Some agencies still prefer to keep clients at arm’s length and funnel them through account managers, this person added, but new communication channels like Slack make it easier to relax in conversations and perhaps hide true feelings about work that doesn’t live up to expectations.
“I would liken Slack to texting, so it makes the client interaction feel much more familiar and a lot less formal,” said Alyssa Ruiz, senior strategist at Barbarian Agency. “It’s nice to feel like you have a more personal relationship with a client in the spirit of true collaboration.”
Elizabeth Mackay, social media lead at retailer Columbia Sportswear, is of the same opinion. “It has broken some barriers,” said Mackay, who has used Slack to quickly touch base with North, the brand’s ad agency, every day for the past year. “It has allowed me to develop a closer relationship to my agency contact. Even though it’s a digital resource, it allows us to communicate better in person. When I see them in person, they’re not just a co-worker, they’re a friend. It makes communication really positive.” Mackay also applauds the speed of the platform, saying it no longer takes long emails to get a message across.
But not all agencies and clients are scrambling to get on the platform.
While some clients have adopted the platform, others don’t trust Slack to store their documents and data. For example, about half of Work & Co’s clients use Slack, but some clients have internal protocols that prevent them from using it for sensitive information, said Liebel. For this reason, multiple agencies are launching internal Slack-like tools. DigitasLBi, for instance, is rolling out its own Slack alternative in January.
And, as much as Slack allows agencies and clients to be indirect and casual with one another, it can also be a double-edged sword. As any Slack user can attest, a work tool can easily morph into another social platform for oversharing.

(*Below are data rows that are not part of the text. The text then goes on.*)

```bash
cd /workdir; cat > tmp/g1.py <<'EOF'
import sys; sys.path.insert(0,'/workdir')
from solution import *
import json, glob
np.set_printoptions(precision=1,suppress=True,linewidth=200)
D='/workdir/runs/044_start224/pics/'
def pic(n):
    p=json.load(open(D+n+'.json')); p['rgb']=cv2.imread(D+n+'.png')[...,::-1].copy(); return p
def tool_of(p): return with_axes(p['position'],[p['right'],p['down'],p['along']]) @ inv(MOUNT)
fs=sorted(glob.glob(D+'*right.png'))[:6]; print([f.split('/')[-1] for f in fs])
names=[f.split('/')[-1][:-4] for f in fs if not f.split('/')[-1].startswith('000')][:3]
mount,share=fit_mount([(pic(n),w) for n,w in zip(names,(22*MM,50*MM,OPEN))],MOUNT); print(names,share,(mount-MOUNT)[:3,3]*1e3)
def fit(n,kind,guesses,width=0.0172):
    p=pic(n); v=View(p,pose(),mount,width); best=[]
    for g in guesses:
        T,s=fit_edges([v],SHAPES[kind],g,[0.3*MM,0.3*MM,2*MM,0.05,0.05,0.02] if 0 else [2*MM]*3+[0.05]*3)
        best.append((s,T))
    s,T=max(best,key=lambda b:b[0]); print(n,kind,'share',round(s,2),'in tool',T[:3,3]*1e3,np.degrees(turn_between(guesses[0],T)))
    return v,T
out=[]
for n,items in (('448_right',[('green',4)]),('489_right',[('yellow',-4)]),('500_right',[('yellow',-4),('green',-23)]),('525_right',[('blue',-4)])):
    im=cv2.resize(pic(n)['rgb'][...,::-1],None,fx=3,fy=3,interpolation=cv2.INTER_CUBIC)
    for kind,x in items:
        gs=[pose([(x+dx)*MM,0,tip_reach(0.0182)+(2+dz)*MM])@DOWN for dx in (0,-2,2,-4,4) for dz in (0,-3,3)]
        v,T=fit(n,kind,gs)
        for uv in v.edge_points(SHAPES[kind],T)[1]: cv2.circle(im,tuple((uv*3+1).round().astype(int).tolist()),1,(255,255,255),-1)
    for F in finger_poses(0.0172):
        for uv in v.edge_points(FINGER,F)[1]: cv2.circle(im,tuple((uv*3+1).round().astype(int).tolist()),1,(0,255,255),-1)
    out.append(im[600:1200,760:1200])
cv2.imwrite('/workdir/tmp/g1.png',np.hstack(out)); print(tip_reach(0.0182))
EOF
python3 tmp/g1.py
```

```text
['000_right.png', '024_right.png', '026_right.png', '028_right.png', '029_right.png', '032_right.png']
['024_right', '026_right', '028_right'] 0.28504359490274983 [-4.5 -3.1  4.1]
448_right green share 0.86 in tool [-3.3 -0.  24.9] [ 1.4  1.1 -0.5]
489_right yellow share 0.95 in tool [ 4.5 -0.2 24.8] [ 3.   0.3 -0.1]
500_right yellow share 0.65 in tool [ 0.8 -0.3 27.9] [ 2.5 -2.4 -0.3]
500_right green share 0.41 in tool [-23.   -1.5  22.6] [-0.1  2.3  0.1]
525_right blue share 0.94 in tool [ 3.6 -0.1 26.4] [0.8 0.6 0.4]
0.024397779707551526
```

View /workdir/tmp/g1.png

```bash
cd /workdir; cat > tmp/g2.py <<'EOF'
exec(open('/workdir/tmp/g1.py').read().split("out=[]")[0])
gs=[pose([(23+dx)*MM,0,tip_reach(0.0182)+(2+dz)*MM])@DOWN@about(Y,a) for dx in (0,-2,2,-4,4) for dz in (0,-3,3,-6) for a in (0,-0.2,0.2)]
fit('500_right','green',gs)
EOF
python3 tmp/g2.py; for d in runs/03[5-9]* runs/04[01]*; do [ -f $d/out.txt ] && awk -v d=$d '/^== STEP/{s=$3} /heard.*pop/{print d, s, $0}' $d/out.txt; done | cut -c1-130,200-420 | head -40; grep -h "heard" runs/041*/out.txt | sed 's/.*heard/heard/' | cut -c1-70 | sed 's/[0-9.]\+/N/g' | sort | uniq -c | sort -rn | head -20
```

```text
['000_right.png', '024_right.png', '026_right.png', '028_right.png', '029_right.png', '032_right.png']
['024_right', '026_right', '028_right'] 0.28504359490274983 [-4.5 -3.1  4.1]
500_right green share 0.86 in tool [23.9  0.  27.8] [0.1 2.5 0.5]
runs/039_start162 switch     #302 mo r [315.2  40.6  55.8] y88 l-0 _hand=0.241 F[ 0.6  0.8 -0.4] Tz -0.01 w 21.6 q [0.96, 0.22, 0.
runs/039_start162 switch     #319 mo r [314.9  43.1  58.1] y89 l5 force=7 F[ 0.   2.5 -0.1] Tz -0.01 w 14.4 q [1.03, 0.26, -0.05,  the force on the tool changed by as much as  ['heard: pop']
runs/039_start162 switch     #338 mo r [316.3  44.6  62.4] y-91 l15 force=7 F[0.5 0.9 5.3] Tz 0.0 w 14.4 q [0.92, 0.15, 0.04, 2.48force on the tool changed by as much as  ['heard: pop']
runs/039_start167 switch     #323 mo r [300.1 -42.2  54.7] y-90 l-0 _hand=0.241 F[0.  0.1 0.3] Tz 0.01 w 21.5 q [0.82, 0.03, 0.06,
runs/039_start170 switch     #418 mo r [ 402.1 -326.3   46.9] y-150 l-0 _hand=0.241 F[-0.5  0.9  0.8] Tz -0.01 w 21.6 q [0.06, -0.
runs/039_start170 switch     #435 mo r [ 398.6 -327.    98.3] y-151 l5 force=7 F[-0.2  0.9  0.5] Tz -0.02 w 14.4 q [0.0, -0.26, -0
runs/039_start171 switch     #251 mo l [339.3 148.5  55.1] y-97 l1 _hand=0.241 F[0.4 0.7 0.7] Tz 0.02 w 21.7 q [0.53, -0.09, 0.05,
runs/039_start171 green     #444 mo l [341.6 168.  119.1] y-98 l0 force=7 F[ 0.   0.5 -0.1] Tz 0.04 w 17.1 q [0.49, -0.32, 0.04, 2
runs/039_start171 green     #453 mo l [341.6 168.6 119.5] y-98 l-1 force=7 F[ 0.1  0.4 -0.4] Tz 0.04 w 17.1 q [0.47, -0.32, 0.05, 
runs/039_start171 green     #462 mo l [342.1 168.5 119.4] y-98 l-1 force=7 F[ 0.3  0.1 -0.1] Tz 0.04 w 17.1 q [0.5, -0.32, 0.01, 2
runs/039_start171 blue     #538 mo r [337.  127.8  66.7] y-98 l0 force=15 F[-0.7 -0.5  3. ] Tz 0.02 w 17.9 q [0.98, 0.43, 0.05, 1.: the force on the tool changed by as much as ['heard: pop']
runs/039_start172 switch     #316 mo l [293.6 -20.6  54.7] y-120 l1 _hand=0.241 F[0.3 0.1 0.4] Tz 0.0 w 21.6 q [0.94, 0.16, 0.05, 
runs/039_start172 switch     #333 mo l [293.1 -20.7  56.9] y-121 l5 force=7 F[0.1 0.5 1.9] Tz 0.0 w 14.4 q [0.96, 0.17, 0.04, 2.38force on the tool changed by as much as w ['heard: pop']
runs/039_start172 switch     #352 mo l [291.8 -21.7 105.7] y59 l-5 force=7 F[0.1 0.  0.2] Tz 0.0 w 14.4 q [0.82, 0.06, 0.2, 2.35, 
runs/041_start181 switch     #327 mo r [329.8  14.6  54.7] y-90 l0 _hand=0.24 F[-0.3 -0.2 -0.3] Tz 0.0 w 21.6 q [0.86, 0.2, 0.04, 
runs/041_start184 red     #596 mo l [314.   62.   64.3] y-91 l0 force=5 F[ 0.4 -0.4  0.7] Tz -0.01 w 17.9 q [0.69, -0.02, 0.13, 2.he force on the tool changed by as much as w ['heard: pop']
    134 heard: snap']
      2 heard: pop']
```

Hurd began giving presentations to new employees about how to use Slack, specifically how to use it to communicate with clients. One thing the agency requests in its presentation is that employees make their Slack handle their first and last name. One time, said Hurd, an employee changed his handle to @Smithzilla (Hurd changed the employee’s last name to Smith). “It was funny,” he said, “but then you invite him into a client-facing channel, and suddenly they’re dealing with a Smithzilla.”
And then there is the always-on problem, with one account manager saying Slack messages from some clients become “endless and exhausting.”
“The challenge for us is to be clear from the beginning that our team needs the break because of the level of work we are trying to deliver,” said another agency executive.
Liebel said the blame shouldn’t fall on clients, but the culture of an agency. “The always-on mentality is not perpetuated by clients,” he said. “It’s dependent on an agency’s values.” For this reason, he said, Work & Co. encourages all employees to turn off Slack notifications after working hours and over the weekend. He said clients end up respecting agencies that can say no.